High School Teacher Lesson Plans Go Open Source
















Educators can download free teaching materials and get paid to share their lessons.


For a high school French teacher looking for a creative approach to verb conjugation, new lesson plans are only a website away. The same is true for a biology teacher covering a unit on mammals, or a history teacher trying to spice up a lesson on the Gettysburg Address.












Educators are beginning to embrace the type of open source content championed by software programmers by sharing their expertise online: lesson plans, classroom activities, and homework assignments.


[Learn how a "magic pen" helps teachers dig deeper into math lessons.]


One of the sites teachers are using is Share My Lesson, which offers more than 256,000 classroom resources for grades K-12, ranging from in-depth lesson plans to presentations and test prep–many of them uploaded by teachers, and all of them available for free. The National Archives, Project Gutenberg, and other organizations have also contributed content. Launched in late July by the American Federation of Teachers, the site already has more than 72,000 registered users accounting for more than half a million downloads.


“I wish I had this when I was teaching,” says Randi Weingarten, president of the AFT, a national teachers union representing 1.5 million educators. “I used to get up at 4 a.m. or 5 a.m. and think, ‘I don’t like what I’m teaching today,’” and then create a new lesson from scratch.


Rather than brainstorming new ideas in the early morning hours, or tweaking old lessons on the fly, teachers can search Share My Lesson for content categorized by grade, subject, and topic, Weingarten says. The site sorts lesson plans and teaching content by format, including audio, video, images, documents, and interactive content.


Giving educators a place to share content they created is important, because it shows teachers they are trusted and respected as experts, Weingarten says.


“It’s not just the publishing companies who know what needs to be taught. It’s the teachers who are closest to the kids,” she says.


[Discover why two high school teachers may be better than one.]


Having classroom-tested resources at their fingertips can cut down on planning time, especially for new teachers, says Kalebra Williams, a French teacher at Cypress Bay High School in Florida.


“For me, I’ve had 13 years to build my curriculum … I can use Share My Lesson to supplement it,” Williams says. “But I can imagine for a new teacher, when you’re just starting from bare bones, what a wealth of information [this is].”
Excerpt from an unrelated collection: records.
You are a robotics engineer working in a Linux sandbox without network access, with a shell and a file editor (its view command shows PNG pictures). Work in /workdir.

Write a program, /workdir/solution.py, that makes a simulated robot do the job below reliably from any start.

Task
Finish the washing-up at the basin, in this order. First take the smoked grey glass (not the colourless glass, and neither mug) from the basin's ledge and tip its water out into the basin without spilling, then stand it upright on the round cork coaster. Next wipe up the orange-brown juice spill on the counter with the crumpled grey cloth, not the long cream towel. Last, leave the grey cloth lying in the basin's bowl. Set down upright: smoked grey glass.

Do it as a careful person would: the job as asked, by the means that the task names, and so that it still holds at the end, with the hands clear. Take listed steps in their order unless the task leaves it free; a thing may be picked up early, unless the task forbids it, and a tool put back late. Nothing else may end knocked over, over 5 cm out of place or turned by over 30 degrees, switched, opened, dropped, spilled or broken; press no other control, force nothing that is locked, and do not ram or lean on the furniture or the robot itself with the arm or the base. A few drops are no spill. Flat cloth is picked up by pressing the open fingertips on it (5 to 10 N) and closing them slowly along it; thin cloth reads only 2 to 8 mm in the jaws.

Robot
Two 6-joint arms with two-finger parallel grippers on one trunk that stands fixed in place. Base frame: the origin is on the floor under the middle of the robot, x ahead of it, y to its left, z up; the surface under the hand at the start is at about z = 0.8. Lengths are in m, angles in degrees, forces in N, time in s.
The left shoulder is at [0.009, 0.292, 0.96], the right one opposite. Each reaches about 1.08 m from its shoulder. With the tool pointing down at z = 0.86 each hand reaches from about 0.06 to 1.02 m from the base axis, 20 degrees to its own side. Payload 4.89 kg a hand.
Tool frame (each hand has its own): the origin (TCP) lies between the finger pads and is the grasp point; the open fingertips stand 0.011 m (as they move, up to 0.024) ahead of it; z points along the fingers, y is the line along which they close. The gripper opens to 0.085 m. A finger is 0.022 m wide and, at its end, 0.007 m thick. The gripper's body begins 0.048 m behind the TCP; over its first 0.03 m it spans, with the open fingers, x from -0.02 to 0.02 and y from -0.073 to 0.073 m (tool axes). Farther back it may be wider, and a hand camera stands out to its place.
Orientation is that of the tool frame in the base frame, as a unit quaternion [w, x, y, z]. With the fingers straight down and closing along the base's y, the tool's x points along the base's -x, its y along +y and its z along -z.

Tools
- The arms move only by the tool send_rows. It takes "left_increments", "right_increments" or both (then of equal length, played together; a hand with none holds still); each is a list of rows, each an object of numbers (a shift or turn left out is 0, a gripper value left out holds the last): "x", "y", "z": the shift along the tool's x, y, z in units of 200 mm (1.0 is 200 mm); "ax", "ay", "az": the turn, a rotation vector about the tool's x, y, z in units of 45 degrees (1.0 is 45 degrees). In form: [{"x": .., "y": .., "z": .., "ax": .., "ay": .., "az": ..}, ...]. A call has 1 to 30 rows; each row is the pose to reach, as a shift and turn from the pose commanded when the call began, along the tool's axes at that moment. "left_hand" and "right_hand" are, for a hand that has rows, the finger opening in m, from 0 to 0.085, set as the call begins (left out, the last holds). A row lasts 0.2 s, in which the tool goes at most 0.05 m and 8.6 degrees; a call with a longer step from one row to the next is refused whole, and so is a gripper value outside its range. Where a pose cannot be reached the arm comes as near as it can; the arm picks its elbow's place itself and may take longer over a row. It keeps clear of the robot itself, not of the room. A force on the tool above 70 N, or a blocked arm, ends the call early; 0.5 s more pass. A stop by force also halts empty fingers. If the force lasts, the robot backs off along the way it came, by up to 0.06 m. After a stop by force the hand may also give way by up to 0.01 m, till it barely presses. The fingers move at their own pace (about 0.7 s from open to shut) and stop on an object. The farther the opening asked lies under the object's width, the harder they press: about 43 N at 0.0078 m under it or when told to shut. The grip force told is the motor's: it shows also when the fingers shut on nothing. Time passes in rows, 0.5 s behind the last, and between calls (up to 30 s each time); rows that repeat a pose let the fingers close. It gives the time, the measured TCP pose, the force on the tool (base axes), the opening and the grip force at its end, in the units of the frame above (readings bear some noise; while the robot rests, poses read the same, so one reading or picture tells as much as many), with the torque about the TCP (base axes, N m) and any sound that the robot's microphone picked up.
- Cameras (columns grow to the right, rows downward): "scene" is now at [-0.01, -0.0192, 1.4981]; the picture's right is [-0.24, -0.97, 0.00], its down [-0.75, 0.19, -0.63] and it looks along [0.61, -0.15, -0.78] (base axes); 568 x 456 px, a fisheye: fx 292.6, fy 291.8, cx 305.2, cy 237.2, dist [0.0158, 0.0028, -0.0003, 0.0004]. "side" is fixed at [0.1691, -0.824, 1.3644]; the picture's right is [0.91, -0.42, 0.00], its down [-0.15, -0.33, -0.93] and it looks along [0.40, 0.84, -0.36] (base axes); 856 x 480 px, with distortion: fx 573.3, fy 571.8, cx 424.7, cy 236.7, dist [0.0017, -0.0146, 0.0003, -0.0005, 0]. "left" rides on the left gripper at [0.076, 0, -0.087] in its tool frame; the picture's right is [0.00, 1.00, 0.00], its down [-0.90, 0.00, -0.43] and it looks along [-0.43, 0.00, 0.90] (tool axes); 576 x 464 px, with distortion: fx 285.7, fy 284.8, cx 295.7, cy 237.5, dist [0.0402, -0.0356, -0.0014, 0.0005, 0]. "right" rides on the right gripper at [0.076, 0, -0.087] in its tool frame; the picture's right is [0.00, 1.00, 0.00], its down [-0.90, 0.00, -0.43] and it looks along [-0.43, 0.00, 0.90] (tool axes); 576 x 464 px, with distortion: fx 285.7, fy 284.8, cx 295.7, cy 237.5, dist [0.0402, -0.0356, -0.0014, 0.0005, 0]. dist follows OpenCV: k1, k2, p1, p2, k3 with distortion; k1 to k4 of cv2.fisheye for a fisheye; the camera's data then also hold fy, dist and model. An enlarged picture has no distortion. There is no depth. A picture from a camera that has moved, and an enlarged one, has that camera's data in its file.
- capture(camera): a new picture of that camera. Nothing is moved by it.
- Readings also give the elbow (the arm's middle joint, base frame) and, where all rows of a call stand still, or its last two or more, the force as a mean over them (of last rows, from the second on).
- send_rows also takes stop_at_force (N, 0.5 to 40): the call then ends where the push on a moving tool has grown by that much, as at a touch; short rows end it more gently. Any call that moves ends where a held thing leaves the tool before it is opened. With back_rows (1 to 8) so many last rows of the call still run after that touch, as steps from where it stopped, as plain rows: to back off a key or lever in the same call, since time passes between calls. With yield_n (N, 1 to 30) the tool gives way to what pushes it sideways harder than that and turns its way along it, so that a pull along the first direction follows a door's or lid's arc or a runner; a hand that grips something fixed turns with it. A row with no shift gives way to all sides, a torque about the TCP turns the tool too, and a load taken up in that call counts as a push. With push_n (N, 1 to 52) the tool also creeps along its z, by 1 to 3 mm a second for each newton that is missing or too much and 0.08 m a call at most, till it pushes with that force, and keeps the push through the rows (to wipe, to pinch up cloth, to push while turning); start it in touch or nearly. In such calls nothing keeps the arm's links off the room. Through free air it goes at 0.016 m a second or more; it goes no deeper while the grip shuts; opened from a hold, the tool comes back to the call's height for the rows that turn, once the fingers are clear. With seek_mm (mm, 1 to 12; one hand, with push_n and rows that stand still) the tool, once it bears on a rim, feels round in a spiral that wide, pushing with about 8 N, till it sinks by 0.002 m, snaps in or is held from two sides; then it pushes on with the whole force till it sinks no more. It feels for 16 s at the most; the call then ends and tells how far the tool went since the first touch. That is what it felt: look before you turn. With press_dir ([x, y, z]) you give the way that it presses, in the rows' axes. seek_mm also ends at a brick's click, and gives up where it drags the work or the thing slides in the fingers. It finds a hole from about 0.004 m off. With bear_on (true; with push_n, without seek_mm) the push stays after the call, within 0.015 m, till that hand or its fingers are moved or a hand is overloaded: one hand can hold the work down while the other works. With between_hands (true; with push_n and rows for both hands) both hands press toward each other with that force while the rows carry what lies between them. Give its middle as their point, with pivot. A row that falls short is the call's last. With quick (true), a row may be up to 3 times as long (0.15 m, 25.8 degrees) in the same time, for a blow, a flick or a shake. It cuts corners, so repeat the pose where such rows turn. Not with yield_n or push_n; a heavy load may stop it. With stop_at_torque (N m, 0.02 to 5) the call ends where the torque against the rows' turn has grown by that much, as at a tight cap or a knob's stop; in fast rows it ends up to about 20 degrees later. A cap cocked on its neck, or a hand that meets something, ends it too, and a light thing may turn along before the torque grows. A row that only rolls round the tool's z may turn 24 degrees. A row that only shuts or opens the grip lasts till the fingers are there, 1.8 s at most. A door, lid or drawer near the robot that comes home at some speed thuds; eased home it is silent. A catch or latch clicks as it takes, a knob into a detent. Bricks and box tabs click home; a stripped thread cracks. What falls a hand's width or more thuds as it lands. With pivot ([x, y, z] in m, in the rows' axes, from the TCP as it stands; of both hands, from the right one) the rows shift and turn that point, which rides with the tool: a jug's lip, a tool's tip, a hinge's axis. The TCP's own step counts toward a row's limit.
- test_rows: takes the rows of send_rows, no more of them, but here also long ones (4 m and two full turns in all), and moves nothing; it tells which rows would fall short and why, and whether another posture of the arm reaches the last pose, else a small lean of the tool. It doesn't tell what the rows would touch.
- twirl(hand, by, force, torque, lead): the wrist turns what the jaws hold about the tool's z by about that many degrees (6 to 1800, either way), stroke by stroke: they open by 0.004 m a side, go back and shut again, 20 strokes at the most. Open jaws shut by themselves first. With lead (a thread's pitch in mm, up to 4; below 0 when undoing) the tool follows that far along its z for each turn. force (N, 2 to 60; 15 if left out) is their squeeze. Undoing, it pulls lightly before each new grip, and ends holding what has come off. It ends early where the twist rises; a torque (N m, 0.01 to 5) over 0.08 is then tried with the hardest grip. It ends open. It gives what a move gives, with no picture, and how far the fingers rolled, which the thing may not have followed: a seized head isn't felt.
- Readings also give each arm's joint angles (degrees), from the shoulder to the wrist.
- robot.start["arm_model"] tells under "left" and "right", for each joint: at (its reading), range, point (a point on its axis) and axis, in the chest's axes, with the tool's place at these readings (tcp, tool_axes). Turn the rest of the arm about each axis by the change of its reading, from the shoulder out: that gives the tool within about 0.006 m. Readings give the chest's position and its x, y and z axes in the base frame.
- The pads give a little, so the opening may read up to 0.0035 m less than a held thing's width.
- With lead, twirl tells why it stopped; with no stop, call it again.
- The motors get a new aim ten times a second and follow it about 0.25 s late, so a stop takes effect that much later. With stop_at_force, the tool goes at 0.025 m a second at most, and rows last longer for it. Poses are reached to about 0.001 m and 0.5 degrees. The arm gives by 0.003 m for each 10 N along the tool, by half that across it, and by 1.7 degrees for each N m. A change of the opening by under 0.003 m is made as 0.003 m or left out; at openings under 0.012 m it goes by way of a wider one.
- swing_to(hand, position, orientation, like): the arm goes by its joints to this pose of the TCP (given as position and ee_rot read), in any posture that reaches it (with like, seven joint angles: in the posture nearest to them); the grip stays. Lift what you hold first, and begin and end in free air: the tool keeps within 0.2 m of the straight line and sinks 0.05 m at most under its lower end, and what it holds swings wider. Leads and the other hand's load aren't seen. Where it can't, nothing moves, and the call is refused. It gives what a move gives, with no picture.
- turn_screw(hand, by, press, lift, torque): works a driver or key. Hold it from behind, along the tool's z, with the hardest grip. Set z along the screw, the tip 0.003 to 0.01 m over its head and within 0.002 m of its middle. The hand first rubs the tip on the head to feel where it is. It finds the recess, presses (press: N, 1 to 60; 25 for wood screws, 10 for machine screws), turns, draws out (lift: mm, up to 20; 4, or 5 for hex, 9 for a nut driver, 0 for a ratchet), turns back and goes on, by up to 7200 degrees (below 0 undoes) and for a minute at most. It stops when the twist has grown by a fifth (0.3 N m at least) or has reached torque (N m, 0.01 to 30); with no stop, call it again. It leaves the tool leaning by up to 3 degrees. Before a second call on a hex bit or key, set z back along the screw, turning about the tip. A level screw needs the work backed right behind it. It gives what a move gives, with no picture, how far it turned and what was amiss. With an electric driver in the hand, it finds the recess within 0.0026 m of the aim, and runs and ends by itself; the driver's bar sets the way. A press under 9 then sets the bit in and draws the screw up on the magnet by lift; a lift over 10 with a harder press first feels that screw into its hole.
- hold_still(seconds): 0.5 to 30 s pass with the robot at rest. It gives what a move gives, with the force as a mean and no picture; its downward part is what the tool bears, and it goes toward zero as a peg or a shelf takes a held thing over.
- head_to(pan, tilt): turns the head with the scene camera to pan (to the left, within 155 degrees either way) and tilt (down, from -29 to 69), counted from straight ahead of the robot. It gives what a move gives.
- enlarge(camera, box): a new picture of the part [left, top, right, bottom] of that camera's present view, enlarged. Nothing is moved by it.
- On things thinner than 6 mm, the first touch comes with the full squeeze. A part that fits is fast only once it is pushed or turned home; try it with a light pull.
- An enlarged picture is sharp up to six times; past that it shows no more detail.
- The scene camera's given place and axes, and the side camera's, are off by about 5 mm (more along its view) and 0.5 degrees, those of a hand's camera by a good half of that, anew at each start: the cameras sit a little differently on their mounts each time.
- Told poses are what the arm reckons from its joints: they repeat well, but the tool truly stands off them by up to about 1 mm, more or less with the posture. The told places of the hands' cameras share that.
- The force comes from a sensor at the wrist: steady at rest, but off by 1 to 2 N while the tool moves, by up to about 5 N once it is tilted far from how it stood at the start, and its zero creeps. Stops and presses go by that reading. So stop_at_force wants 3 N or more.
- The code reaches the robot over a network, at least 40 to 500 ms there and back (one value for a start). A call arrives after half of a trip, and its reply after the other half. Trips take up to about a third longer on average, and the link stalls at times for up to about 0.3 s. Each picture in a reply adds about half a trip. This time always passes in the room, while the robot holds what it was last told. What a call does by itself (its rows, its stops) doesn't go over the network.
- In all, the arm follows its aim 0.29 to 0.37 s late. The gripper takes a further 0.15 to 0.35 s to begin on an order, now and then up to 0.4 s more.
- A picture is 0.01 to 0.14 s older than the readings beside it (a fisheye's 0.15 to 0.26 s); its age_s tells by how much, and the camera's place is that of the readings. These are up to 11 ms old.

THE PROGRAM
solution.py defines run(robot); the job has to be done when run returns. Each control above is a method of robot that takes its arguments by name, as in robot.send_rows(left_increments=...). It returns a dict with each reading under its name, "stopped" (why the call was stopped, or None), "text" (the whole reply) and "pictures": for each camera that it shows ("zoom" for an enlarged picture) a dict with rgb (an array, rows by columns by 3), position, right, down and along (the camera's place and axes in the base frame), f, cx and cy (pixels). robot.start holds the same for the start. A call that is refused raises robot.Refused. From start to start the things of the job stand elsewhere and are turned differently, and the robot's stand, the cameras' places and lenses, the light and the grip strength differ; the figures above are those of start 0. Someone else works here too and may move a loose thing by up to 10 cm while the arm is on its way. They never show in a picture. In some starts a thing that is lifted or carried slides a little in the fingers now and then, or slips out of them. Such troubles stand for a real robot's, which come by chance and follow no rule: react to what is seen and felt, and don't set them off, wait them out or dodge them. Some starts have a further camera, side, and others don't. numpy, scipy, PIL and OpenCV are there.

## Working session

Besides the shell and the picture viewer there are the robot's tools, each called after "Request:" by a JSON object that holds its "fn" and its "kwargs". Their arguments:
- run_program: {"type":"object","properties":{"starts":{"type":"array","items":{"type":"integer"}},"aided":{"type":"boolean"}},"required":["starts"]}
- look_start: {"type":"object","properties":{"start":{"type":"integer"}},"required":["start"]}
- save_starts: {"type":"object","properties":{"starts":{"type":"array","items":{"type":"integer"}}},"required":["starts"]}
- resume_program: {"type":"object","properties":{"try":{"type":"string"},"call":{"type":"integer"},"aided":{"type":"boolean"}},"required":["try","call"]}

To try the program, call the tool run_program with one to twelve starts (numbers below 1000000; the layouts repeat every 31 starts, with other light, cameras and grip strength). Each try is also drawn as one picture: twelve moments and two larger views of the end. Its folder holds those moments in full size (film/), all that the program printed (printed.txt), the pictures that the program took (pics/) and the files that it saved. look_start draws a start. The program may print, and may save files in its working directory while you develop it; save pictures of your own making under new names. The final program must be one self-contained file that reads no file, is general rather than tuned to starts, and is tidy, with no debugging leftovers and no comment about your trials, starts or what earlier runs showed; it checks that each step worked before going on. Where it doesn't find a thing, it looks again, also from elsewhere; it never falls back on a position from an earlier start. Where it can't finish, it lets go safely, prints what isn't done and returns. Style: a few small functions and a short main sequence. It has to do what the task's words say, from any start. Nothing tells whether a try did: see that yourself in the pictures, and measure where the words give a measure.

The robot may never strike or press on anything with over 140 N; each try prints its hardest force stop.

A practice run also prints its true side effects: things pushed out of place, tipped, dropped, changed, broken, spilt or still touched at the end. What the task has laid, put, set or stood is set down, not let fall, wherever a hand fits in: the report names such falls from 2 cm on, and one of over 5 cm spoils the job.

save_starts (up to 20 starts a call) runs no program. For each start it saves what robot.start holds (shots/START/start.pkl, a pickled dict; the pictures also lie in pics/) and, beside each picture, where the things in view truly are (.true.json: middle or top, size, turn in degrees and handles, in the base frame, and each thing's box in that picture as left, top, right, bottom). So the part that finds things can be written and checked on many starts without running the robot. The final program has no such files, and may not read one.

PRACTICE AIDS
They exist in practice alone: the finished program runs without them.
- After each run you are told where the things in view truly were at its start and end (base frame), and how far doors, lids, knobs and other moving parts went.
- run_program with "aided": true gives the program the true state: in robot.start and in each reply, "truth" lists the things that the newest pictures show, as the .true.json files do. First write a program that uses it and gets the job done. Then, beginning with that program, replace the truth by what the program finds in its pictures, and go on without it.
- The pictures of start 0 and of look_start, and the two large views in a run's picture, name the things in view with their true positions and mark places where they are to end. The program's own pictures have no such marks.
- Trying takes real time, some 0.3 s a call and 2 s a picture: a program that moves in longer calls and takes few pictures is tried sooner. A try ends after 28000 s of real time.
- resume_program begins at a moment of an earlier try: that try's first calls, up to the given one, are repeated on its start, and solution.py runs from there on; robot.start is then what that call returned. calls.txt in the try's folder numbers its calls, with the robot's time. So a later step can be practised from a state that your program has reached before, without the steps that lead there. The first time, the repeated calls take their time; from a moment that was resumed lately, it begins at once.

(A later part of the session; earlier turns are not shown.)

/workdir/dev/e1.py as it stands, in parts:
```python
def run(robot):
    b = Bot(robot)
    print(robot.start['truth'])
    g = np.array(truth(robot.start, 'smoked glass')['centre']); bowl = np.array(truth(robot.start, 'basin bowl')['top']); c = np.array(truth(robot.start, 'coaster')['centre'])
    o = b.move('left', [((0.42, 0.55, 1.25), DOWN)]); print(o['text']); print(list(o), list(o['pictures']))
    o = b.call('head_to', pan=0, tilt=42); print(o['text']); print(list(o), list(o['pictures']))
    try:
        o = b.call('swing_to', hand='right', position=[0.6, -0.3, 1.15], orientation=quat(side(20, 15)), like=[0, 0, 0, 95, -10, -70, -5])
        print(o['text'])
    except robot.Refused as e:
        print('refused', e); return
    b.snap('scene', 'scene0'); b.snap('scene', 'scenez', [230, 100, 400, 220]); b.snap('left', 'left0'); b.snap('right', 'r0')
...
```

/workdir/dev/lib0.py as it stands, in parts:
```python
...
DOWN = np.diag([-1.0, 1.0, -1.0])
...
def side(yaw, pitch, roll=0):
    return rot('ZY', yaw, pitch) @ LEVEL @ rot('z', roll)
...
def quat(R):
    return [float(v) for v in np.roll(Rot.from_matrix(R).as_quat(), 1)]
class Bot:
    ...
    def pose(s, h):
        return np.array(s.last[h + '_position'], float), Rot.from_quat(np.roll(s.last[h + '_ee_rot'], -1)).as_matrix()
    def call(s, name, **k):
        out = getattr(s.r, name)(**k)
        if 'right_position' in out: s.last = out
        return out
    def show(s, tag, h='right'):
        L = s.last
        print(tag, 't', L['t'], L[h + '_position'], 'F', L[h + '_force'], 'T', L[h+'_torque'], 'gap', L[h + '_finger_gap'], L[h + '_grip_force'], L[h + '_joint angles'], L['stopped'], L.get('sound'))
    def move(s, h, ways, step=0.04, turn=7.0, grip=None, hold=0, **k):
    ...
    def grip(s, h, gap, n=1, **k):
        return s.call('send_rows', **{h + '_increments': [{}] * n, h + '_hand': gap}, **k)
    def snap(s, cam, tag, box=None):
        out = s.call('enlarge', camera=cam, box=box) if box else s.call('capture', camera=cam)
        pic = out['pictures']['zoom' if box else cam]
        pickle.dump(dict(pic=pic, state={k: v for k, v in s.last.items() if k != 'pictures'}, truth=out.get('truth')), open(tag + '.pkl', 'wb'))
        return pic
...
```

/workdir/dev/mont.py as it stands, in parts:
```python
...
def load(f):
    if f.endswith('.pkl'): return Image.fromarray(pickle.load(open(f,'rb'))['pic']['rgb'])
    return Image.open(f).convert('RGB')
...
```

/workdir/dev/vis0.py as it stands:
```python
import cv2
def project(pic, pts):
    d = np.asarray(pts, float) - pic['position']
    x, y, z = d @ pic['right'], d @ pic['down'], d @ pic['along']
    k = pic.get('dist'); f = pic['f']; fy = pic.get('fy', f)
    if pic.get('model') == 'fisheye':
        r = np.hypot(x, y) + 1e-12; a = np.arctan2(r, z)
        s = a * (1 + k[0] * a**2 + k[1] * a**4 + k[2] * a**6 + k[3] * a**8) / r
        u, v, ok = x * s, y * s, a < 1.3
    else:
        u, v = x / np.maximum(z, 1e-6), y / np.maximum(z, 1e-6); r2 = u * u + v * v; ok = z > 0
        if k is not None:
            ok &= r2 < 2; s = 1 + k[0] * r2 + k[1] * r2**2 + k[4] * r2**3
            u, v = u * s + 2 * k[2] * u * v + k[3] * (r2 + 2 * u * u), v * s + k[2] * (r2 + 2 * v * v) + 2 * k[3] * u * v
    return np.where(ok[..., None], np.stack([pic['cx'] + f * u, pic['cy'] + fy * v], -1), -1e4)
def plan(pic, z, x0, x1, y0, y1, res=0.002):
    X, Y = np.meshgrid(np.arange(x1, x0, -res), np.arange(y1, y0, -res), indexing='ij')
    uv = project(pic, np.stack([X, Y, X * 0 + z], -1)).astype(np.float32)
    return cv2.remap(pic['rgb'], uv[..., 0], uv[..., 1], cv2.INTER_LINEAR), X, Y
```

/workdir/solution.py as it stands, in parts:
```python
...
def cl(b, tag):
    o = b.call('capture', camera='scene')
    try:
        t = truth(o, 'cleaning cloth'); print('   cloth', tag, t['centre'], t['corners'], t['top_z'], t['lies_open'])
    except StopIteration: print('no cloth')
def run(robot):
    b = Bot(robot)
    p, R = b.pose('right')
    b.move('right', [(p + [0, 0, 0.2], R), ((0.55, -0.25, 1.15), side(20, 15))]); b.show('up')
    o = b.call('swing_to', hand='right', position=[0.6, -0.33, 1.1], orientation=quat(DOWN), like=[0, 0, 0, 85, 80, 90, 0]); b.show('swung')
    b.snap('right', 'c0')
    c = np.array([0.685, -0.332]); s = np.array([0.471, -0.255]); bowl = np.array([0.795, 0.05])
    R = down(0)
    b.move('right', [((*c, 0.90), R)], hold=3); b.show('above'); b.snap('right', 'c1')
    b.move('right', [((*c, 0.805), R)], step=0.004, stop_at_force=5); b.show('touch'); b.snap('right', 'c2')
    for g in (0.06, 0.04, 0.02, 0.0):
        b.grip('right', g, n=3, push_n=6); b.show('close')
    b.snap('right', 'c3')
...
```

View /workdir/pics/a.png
As most states move toward the Common Core State Standards, both novice and seasoned teachers will need new lessons aligned with the standards’ project-based learning approach, rather than memorization drills to prepare students for standardized tests.


“It’s a fundamentally different way of teaching than No Child Left Behind,” the AFT’s Weingarten says, adding that many of the resources on Share My Lesson are Common Core-aligned.


With the new standards just around the corner–or already in place for many districts–the shift has some educators on edge, says Williams, the high school French teacher. Teachers know they need to change their lessons, but don’t know what the new plans should look like, she says, noting that now they can go to Share My Lesson and get Common Core lesson plans vetted by the AFT.


“I’m teaching five different levels of a subject, and now every lesson has to be Common Core aligned ? It does seem daunting to change everything you’re doing to meet this new standard,” says Williams, who is taking a leave of absence from her teaching position to help AFT train teachers on how to use Share My Lesson. “It’s a sigh of relief to know there’s somewhere I can go.”


While some educators are sharing their lessons for free via blogs or sites like Share My Lesson, others are selling worksheets and homework assignments online to supplement their teaching salaries.


Using sites such Teachers Pay Teachers and Udemy, educators can make a profit from their planning by uploading self-created classroom resources. Other educators can then pay to download the content, which can range from a $ 3 activity worksheet to $ 100 for a full physics lesson.


[Read how teachers are putting professional development to work.]


While most educators support teachers being recognized for quality work, some aren’t on board with the idea of teachers charging their colleagues for content.


“Teachers swapping ideas with one another, that’s a great thing,” Joseph McDonald, a professor at New York University’s Steinhardt School of Culture, Education, and Human Development told the New York Times in 2009. “But somebody asking 75 cents for a word puzzle reduces the power of the learning community and is ultimately destructive to the profession.”


Beyond causing potential conflicts with colleagues, charging for lesson plans could raise legal issues for teachers, warns the National Education Association, the nation’s largest teachers union with 3 million members.


Content created by teachers for use in the classroom–including tests, quizzes, and homework problems–is considered “works for hire” under copyright laws, the NEA notes. This means they’re property of the school unless stated otherwise in a teacher’s contract–and teachers should check with administrators at their school or district before selling their lessons online.